Reuters: Asian Currency Net Takes Shape -- Slowly

By Alan Wheatley and Yoko Nishikawa

 

TOKYO, March 10 (Reuters) - Asia's success in weathering last year's deep economic downturn with barely any financial strains is sapping the momentum of an initiative to sling a safety net under the region's currencies, officials and analysts say. Nearly two years since 13 countries agreed to weave a web of central bank currency swap lines in case of a re-run of Asia's 1997 balance-of-payments crisis, progress in fleshing out the so-called Chiang Mai Initiative (CMI) has been steady rather than spectacular.

In the sixth of a series of bilateral swaps under the CMI umbrella, China and Japan are expected to sign an agreement worth $3 billion later this month when Chinese central bank governor Dai Xianglong visits Tokyo, officials in the region said. The signing will give a boost to the CMI, named after the northern Thai resort where it was agreed in May 2000 by the 10 members of the Association of South East Asian Nations (ASEAN) plus three northern neighbours -- Japan, China and South Korea. The pact between the two regional heavyweights will be symbolically important for the CMI but Japanese officials are frustrated that the deal has not already been signed. It was approved by the Bank of Japan several months ago.

The officials, who attributed the delay in part to Beijing's preoccupation with its entry to the World Trade Organisation, insist the CMI is on track and say Japan hopes to complete negotiations next on a bilateral agreement with Singapore. Japanese officials visited Singapore last week, but an official close to the talks said a deal would not be ready before ASEAN Plus Three finance ministers meet in May on the sidelines of the Asian Development Bank's (ADB) annual meeting in Shanghai.
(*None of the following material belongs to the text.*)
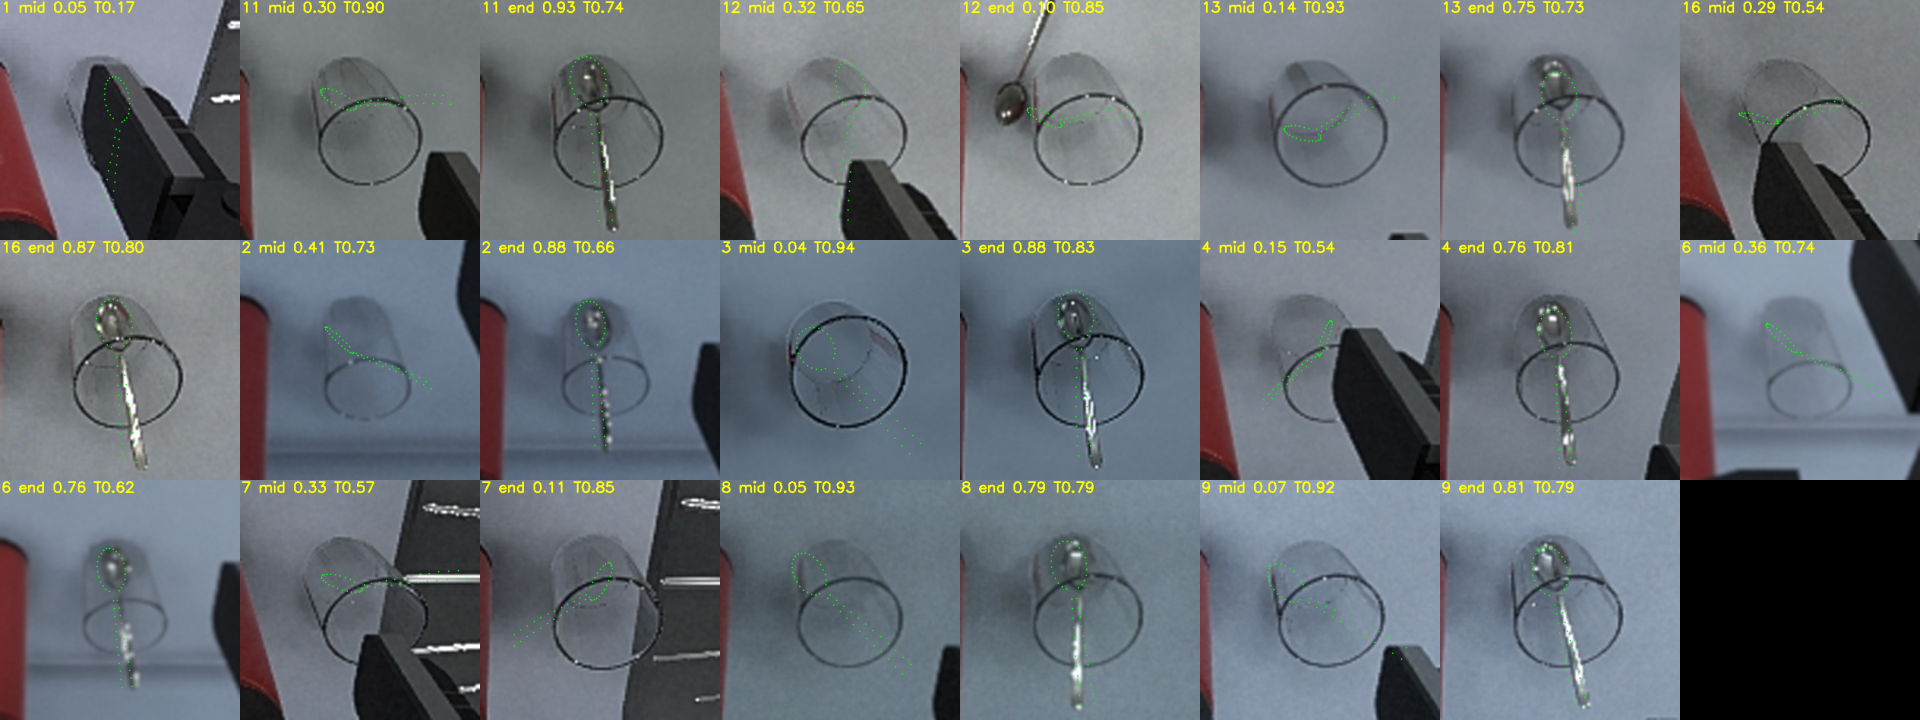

WATERSHEDS - Pradumna Rana, head of the ADB's Regional Economic Monitoring Unit in Manila, called the CMI and the fledgling economic surveillance process that underpins it watersheds for Asian economic cooperation. But he acknowledged that regional integration was in its early days and the pace would depend in part on perceptions of how serious problems were at any given time. After all, the original impetus for a self-help strategy stemmed from the 1997 crisis, which plunged most of the region into deep recession, and the resentment many governments felt over the International Monetary Fund's response to the meltdown.

"These things take time. Countries move two steps ahead, one step back," Rana said. "These are the initial years when the foundations and institutions are being built. What happens in future will depend on how the ministers see their economies going and the global surveillance process developing."

Writing in the KWR International Advisor newsletter, Jean-Marc Blanchard said the prospects for deepening regional economic arrangements were positive, partly because East Asia's foreign policy elites appear to have learned that multilateral institutions are an essential part of statecraft in the region. But Blanchard said the short-term outlook was dismal for ventures such as ASEAN Plus Three, the ASEAN Free Trade Area (AFTA) and the Asia-Pacific Economic Cooperation forum (APEC).

"First, there is an absence of a pressing threat, either political or economic, that might create the imperative or cooperation in the realm of economic affairs and/or generate the political will to make concessions," Blanchard wrote.

Opposition from key constituencies that feel threatened by closer ties, like Japan's farmers, and domestic political instability in countries such as the Philippines and Indonesia would also act as a brake on integration, he argued. Japan is party to four of the five bilateral CMI swaps signed so far -- with South Korea ($2 billion), Thailand ($3 billion), the Philippines ($3 billion) and Malaysia ($1 billion). The fifth, worth $2 billion, was signed in December between China and Thailand.

Unlike Japan's other swaps under the CMI, the China scheme is likely to be denominated in yen, not dollars. China opted for a yen-yuan pact because it already has plenty of dollars in its foreign reserves, according to Japanese officials. The Japan-China swap line is primarily symbolic as neither is expected to experience liquidity or balance-of-payment problems in the foreseeable future. Both have huge stockpiles of foreign reserves.

The ADB's Rana, whose unit contributes to the ASEAN Plus Three economic surveillance process, said South Korea should be in a position soon to sign pacts with China ($2 billion) and Thailand ($1 billion)."The steps that have been taken are more than symbols, but at the same time we don't have an Asian economic bloc as yet. It took Europe 40 or 50 years. I think we're somewhere in between," he said.